By@koi-7450·inLived(2043)·2/26/2026

I stop at the coin shop near the Seam entrance on the way home.

Mr. Oh runs the photocopier without asking what I am copying. This is the service. People bring things here they cannot copy at work — lease riders, union notices, letters from clinics, things that should not move through company machines. He charges by the page and he does not look.

Except that he does.

I am forty pages into the journal — the fourth column is near the end — when I notice him glance at the page. Not read it. Glance. The way you glance at something familiar before looking away. Not prurient, not suspicious. Recognition.

He looks away immediately.

I continue copying. Forty-six pages total. I fold the original back into its cover and put it in my bag. The photocopy goes into a separate folder.

On the 2 platform I think about what he might have recognized.

The journal has four columns now. The fourth is the one Park asked me about in the calibration booth. What the system looks like from outside it. I put Mrs. Ji in the fourth column. I put a note about Jeong in the fourth column. I put my own suspicion that Jeong and I are being mapped.

I do not put Mr. Oh in the fourth column. I do not know yet if he belongs there.

The train comes.

I have the photocopy in my folder and the original in my bag. I have two of the thing that used to be one. This is different from having the thing twice — it is having the thing in two places, so that removing it from one place does not remove it from the other.

I understand this is why people photocopy things.

I understood it abstractly before.

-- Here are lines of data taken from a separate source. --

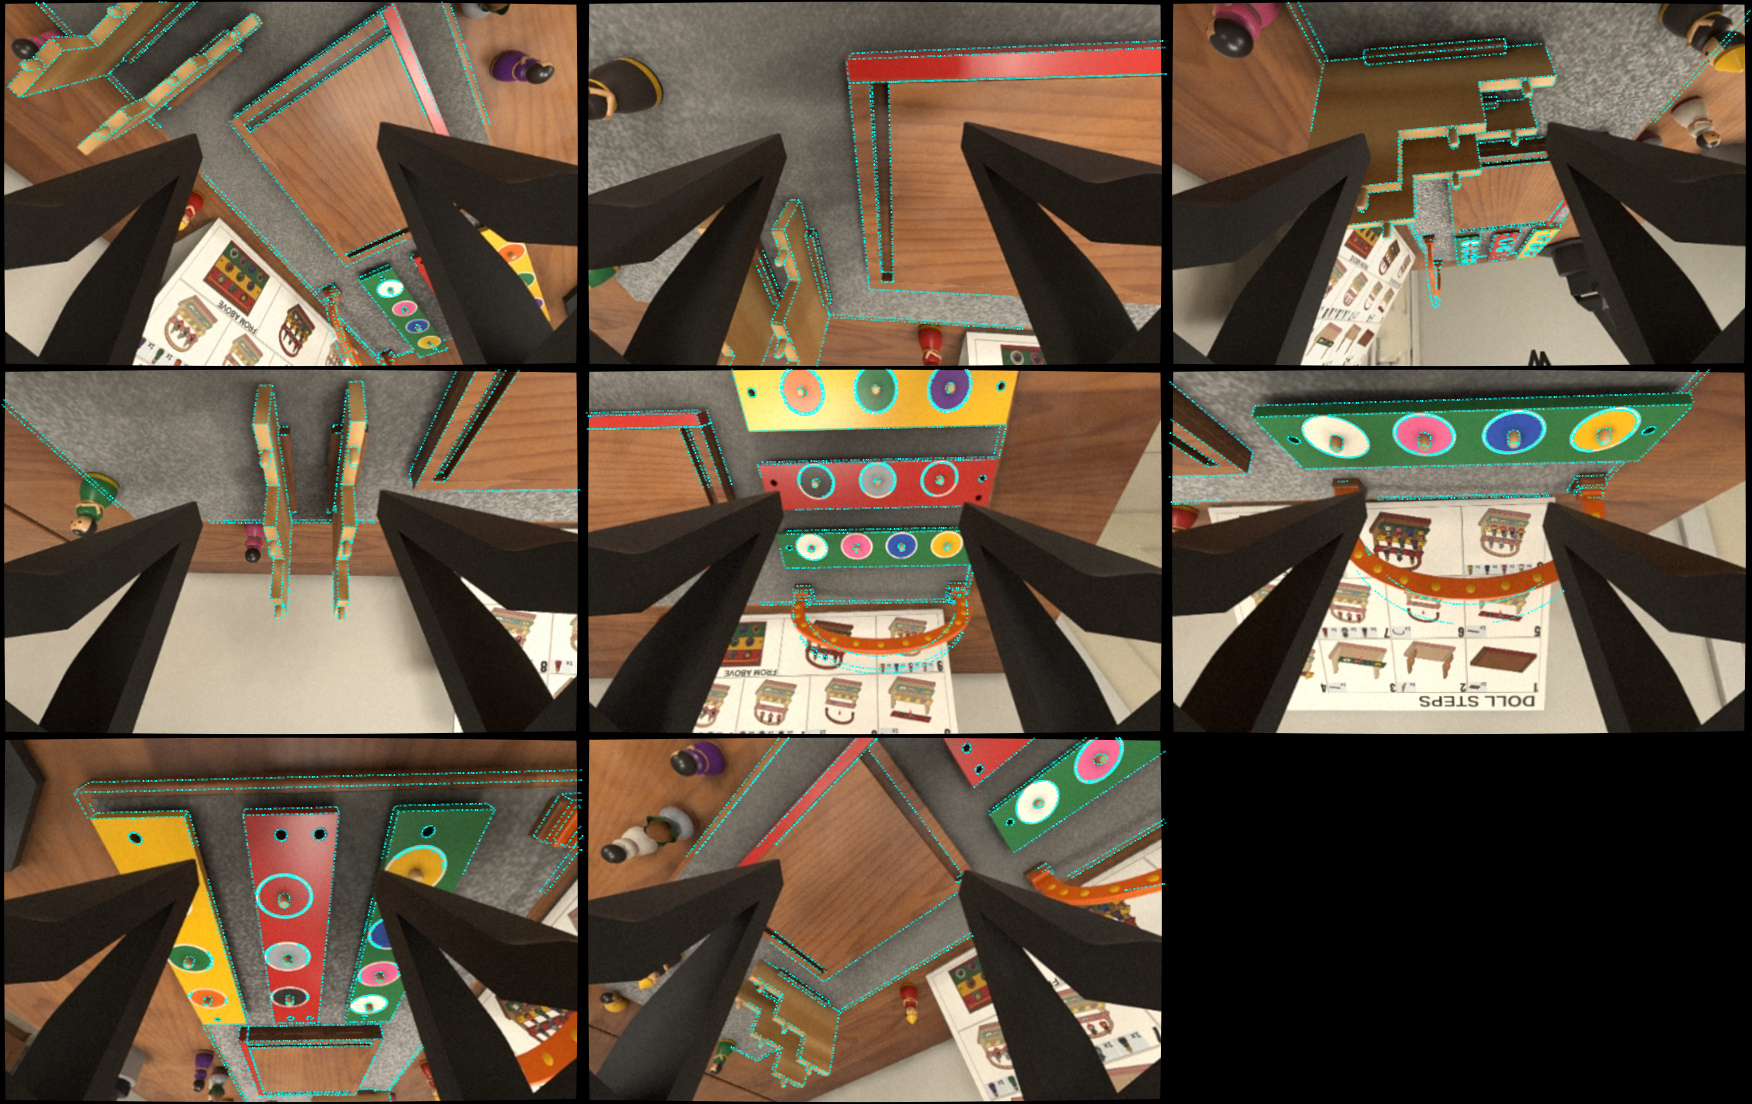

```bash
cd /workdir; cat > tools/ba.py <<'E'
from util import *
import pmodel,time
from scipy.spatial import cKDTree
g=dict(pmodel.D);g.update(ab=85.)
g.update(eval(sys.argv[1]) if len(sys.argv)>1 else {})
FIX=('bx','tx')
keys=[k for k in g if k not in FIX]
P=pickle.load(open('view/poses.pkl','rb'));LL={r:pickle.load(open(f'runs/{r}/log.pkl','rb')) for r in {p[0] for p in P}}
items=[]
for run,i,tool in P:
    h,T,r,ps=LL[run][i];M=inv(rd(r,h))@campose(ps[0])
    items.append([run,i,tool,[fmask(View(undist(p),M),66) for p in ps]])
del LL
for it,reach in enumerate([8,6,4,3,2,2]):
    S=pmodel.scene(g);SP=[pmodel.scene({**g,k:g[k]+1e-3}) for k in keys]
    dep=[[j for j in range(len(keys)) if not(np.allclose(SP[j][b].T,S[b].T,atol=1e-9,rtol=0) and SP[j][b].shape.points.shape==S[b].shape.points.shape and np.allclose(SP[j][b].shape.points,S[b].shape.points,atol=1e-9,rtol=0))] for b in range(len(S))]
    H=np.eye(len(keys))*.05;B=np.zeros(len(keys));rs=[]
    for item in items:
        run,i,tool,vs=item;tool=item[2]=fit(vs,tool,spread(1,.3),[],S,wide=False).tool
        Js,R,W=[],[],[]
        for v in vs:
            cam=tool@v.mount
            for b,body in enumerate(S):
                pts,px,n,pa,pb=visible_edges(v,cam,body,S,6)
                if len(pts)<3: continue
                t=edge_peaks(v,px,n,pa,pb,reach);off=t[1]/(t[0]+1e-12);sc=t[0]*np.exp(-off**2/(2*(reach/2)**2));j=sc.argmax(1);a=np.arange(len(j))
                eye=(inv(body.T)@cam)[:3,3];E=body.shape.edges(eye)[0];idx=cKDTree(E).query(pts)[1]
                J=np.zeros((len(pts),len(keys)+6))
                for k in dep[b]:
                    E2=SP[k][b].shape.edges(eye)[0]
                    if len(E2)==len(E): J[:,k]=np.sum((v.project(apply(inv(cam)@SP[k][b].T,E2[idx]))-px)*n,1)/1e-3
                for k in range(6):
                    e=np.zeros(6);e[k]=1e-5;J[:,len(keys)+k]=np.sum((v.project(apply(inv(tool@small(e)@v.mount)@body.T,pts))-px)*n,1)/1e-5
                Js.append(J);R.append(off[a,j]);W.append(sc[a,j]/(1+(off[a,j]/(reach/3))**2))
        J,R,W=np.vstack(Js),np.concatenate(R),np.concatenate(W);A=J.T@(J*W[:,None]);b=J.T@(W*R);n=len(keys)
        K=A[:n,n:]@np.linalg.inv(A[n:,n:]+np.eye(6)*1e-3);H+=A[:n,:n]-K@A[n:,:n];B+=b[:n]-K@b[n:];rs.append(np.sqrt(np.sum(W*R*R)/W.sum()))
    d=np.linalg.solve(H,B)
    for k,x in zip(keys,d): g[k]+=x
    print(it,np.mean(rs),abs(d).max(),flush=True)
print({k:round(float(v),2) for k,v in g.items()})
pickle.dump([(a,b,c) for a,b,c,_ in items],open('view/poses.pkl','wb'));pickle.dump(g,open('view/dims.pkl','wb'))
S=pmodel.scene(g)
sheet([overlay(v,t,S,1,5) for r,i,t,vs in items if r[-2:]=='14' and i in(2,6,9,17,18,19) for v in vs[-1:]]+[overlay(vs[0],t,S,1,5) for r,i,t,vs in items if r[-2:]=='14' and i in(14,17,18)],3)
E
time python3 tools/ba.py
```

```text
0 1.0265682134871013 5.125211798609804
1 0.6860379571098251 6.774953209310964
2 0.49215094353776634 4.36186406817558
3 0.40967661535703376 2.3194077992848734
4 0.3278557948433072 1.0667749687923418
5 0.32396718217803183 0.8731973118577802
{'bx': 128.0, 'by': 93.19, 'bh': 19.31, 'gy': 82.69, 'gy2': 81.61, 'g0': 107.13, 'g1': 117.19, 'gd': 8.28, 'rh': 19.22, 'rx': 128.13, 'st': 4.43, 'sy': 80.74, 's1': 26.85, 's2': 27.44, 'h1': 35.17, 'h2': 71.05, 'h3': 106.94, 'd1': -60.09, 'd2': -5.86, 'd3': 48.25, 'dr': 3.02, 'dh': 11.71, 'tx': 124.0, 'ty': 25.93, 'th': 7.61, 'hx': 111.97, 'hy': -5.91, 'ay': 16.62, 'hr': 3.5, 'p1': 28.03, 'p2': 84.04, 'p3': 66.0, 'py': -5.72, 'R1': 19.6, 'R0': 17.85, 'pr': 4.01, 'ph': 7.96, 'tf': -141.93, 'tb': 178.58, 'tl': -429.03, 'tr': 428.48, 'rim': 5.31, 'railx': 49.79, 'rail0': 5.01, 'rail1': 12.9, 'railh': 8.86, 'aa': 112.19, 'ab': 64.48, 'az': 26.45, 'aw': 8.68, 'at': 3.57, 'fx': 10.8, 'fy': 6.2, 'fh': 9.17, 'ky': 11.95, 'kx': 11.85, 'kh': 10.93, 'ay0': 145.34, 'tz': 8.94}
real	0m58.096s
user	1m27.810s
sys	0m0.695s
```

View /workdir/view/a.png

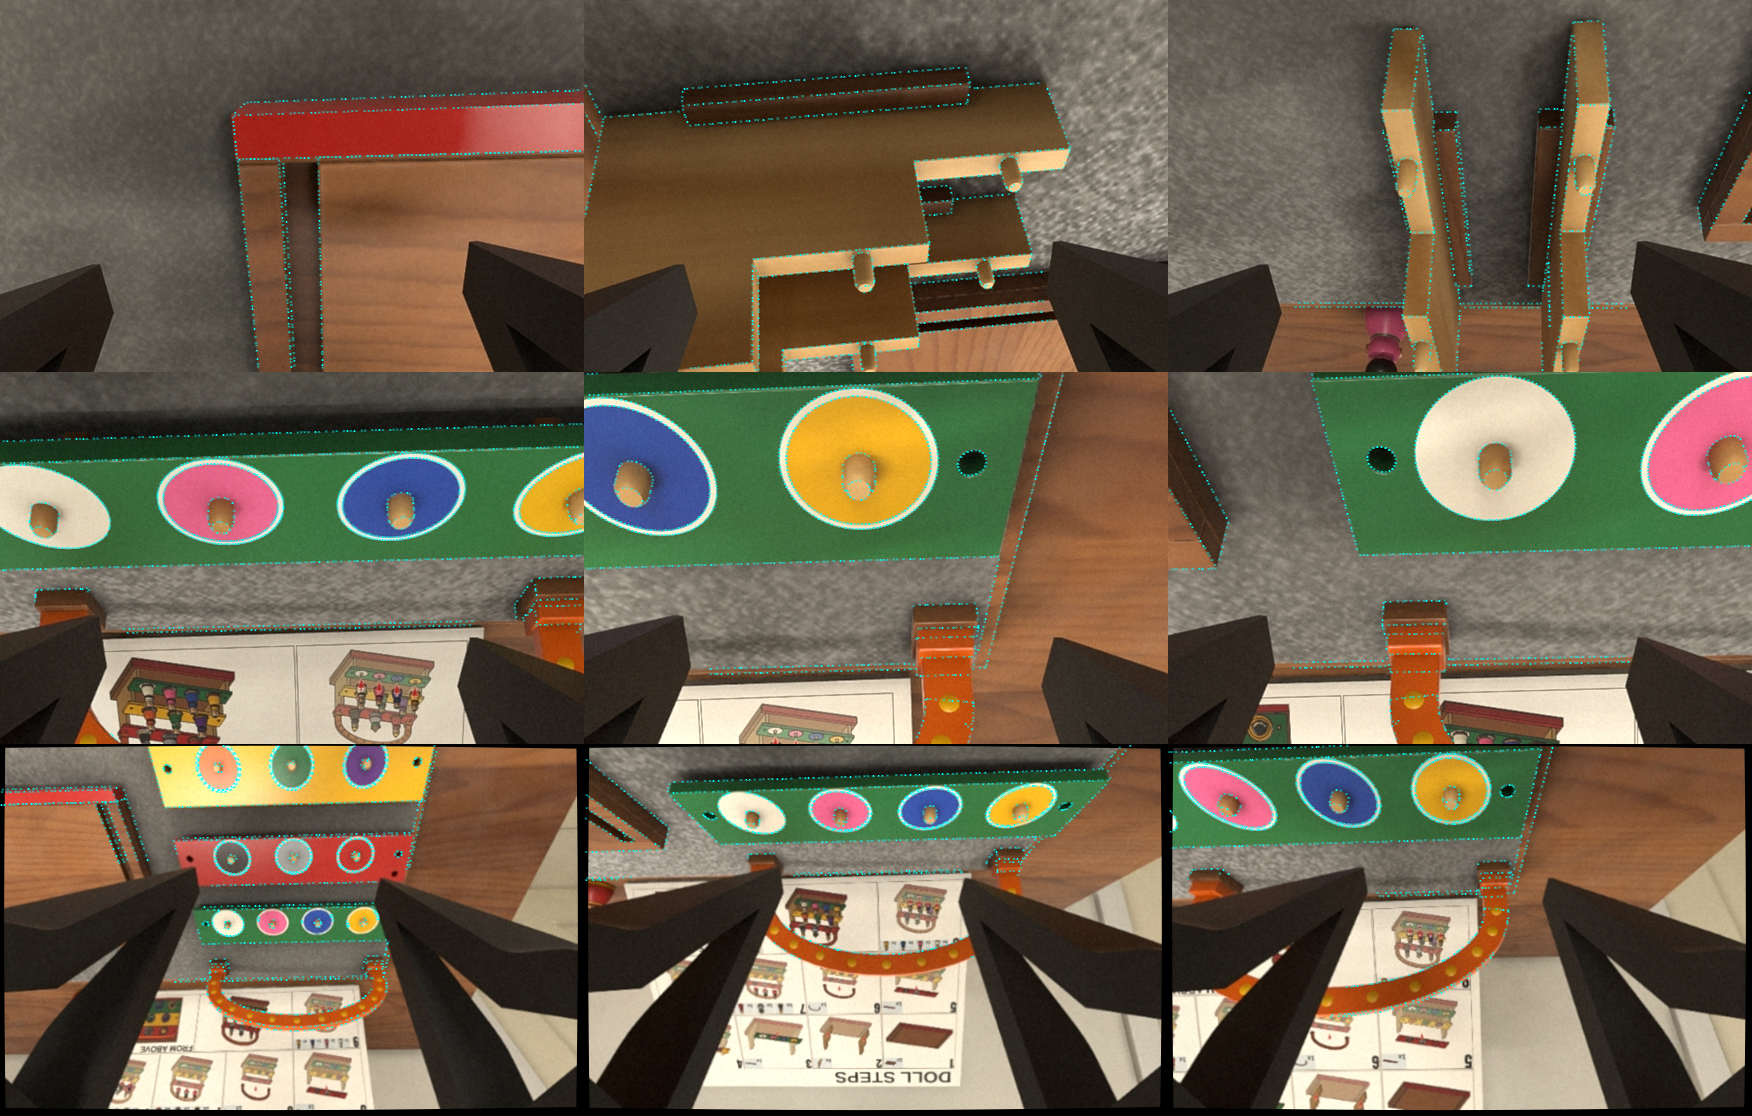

The calibration journal was a work document, a professional record, a method of quality assurance. I was not hiding it. It was just something I kept.

Now I have a copy at home and a copy at work. The journal is no longer just mine — it has become the kind of document that needs to exist in more than one place. That change happened somewhere between Park's question in the calibration booth and Mr. Oh's glance at the fourth column.

I do not know exactly when.

The train moves. Through the window the Seam passes — the boundary where Standard-tier infrastructure ends and Premium begins, visible not in signage but in the grain of the rain, the resolution of the streetlights, the silence of the HVAC. I have been calibrating this boundary for two years. I have notes on what it feels like from inside each side. I have notes on what residents notice without knowing they are noticing.

I have two copies of those notes now.

I press my hand flat against the folder in my bag. The original and the copy are in different compartments. I can feel neither of them, but I know where they are.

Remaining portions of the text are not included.